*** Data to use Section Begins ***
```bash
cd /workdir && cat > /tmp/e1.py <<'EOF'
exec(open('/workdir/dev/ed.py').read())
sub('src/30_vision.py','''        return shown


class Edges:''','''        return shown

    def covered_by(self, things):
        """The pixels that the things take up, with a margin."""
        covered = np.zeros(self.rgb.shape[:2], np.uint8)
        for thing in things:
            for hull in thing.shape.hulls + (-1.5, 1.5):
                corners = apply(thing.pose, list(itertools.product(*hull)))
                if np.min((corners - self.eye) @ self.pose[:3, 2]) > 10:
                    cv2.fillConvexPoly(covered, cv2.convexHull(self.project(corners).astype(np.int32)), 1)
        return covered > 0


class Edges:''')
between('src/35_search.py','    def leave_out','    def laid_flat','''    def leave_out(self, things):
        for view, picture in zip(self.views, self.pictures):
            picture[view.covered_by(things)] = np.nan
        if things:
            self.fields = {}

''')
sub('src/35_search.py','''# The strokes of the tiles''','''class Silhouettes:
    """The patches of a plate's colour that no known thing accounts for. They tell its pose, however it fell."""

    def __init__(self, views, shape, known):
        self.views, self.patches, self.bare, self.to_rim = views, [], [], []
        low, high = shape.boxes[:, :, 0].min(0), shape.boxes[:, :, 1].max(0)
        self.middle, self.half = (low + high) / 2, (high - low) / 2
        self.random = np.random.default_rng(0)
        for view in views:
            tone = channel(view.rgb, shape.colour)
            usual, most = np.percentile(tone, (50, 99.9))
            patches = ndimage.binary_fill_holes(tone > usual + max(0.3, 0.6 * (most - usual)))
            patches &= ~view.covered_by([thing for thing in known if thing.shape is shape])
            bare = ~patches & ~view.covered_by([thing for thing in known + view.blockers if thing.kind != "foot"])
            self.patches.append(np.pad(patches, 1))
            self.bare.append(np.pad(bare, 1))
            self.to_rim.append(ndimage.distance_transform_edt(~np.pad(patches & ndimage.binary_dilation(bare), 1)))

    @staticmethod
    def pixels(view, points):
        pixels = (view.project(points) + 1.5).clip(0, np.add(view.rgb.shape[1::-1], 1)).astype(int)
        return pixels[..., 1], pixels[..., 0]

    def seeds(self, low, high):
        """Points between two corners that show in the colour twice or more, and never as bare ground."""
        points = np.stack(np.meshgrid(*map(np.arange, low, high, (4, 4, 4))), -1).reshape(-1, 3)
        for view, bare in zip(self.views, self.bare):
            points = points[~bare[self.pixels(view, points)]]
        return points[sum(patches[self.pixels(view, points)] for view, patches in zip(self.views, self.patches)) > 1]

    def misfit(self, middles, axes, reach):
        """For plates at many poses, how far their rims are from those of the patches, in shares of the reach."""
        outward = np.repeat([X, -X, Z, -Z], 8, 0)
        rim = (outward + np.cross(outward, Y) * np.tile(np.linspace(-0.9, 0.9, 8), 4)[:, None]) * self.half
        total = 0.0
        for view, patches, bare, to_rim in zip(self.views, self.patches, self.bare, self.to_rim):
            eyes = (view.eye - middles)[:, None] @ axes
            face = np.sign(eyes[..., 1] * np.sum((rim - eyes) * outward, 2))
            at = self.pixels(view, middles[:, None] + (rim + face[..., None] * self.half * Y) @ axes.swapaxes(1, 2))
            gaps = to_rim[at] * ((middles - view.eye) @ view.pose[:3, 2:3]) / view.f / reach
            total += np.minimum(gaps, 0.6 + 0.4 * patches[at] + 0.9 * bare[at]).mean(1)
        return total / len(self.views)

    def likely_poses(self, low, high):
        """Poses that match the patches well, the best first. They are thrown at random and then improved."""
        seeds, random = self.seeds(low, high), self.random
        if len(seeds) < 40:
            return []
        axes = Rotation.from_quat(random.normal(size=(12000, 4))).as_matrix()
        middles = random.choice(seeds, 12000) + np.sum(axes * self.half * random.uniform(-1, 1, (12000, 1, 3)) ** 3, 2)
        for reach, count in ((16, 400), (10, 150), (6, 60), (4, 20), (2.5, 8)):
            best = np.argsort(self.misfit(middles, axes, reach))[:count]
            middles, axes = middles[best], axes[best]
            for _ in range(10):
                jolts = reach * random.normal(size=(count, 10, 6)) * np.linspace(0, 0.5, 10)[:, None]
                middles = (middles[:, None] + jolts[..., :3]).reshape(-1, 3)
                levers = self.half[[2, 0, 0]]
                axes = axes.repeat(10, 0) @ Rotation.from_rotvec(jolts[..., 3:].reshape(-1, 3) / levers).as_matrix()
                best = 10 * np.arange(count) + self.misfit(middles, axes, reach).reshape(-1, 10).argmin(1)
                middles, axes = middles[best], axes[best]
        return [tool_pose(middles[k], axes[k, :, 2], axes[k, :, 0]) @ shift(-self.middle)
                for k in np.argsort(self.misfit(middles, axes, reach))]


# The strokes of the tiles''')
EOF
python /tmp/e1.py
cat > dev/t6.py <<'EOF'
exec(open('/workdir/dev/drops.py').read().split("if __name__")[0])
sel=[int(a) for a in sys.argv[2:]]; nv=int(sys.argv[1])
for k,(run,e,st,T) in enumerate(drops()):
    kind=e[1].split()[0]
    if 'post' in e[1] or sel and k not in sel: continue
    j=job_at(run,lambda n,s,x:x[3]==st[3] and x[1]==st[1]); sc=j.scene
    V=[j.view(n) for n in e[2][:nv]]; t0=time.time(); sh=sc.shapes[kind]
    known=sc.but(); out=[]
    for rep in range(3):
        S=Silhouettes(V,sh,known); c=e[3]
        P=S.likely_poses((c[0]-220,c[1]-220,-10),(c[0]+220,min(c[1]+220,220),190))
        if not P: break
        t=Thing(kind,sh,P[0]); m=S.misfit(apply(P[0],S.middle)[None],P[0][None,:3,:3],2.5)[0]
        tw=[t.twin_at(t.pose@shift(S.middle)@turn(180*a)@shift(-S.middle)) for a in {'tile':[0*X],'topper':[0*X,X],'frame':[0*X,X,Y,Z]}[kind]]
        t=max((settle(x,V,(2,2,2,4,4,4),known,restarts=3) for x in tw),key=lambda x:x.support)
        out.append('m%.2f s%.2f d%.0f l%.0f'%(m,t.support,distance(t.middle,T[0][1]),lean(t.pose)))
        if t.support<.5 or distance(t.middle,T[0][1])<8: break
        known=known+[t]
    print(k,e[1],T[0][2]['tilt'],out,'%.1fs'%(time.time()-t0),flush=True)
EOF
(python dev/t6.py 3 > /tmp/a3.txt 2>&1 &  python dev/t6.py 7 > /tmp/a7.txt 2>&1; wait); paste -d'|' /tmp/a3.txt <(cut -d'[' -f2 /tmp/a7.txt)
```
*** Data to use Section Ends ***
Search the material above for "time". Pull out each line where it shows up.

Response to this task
    V=[j.view(n) for n in e[2][:nv]]; t0=time.time(); sh=sc.shapes[kind]
    print(k,e[1],T[0][2]['tilt'],out,'%.1fs'%(time.time()-t0),flush=True)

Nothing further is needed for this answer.